Philippine STAR: You said the PNP is taking seriously President Duterte’s recent comments that there were direct threats to his life. What are his instructions to you on how to thwart the alleged assassination plot? Also, his instructions on the anti-crime and anti-illegal drugs war?

Gen. Oscar D. Albayalde: There were no specific instructions, he just told me: “Do what is right, just do your job.” We the police are grateful for his strong support, giving us thousands of new mobile cars, modern weapons, new radios, new bodycams, helicopters, etc. Our morale is very high.

How is Duterte as a boss?

President Duterte is down-to-earth, he can level with you. He’s very simple.

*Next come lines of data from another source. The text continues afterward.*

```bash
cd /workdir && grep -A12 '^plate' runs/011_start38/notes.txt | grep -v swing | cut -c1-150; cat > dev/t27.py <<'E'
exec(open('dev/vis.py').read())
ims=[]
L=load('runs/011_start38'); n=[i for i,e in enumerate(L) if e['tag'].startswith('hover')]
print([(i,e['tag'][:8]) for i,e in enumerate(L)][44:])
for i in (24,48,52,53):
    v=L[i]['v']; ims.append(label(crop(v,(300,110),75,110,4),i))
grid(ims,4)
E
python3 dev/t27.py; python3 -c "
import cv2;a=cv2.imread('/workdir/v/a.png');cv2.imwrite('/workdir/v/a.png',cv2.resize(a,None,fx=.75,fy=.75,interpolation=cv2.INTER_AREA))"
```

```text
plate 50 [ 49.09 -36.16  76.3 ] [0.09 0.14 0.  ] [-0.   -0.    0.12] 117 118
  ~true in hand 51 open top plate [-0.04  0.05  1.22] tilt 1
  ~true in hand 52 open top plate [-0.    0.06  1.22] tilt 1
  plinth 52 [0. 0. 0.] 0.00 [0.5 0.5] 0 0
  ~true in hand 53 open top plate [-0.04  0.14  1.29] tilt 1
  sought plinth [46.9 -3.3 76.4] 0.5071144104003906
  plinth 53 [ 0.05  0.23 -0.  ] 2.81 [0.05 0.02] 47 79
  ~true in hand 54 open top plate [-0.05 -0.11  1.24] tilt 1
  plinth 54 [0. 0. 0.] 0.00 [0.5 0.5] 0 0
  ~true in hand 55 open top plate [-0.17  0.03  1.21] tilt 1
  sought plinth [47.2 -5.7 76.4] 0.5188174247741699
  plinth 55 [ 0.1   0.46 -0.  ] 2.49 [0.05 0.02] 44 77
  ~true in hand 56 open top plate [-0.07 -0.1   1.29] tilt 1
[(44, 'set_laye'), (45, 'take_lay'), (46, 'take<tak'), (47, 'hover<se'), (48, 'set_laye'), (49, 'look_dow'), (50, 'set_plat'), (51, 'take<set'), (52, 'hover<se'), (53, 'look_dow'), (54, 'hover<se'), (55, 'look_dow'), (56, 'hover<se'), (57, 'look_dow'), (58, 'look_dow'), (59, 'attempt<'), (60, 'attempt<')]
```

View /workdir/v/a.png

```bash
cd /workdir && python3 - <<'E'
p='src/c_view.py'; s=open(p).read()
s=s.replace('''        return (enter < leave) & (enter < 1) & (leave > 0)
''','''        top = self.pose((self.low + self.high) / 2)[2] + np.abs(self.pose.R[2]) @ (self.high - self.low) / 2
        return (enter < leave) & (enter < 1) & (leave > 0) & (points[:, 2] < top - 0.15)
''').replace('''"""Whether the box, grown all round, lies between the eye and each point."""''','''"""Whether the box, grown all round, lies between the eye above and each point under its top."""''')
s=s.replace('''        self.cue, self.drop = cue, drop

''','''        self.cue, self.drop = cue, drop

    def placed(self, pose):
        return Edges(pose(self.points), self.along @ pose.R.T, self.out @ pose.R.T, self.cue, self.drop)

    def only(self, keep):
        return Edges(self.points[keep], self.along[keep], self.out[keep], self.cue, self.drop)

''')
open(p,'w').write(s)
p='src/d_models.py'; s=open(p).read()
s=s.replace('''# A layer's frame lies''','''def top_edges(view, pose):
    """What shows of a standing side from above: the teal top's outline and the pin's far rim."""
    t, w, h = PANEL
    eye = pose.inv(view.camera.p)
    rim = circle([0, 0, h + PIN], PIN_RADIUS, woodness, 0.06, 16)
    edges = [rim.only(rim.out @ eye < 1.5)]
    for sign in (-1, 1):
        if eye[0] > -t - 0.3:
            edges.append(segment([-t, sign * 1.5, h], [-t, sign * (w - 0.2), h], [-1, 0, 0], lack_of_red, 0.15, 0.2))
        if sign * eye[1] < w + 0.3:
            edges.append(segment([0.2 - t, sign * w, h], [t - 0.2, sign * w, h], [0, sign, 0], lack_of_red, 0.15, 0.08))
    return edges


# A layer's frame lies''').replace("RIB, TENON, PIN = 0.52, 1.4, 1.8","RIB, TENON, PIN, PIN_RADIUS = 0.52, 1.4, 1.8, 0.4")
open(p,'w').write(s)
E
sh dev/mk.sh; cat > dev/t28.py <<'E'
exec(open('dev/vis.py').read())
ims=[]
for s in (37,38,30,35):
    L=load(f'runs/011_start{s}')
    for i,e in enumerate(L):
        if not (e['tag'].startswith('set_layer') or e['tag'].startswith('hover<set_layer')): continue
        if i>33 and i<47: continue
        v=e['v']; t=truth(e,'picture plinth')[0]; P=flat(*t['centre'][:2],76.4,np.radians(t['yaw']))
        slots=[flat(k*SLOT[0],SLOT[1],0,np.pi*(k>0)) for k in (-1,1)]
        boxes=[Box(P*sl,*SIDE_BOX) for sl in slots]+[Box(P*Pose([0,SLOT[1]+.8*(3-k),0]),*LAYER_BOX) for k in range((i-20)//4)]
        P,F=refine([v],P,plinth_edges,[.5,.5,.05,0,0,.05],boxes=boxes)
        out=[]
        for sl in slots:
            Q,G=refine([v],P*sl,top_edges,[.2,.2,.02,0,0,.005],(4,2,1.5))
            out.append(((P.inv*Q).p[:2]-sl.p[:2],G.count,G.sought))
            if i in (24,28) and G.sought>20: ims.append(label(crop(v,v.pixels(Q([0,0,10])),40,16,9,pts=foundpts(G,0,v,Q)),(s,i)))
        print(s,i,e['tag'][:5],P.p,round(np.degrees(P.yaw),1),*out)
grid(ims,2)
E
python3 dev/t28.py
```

Among the top criticisms leveled at the Duterte administration concern human rights abuses, the supposed extrajudicial killings of suspected drug users and dealers. Your views on this?

We assure that our anti-crime and anti-illegal drug operations are done within the bounds of the law. We uphold human rights, the basic human rights of all people, including the human right to have peace and to live in peace. Everybody deserves peace.

Criminals are disturbing the peace. We are providing peace to every person and this is the time we have to work together (with) less politics. We have a good leader with political will.

How do you describe your predecessor, the colorful Gen. Bato dela Rosa?

He’s a good person, he doesn’t want people to be angry at him, he’s a caring leader. He puts everything on his shoulders. He’s often emotional and blames himself. He has a natural sense of humor. General Bato dela Rosa is honest — what you see is what you get. He’s not pretentious.

How many police do we have in the Philippines?

We now have 190,000 police. We’ll be changing the training for all police recruits, give them Special Action Force (SAF) training, no OJTs (on-the-job trainings). We have continuous reforms in the PNP, such as our continuous program of “internal cleansing.” We’re dead serious about reforms and discipline.

How do you react to some reports, especially in western media, that many thousands have been summarily killed in the war against illegal drugs?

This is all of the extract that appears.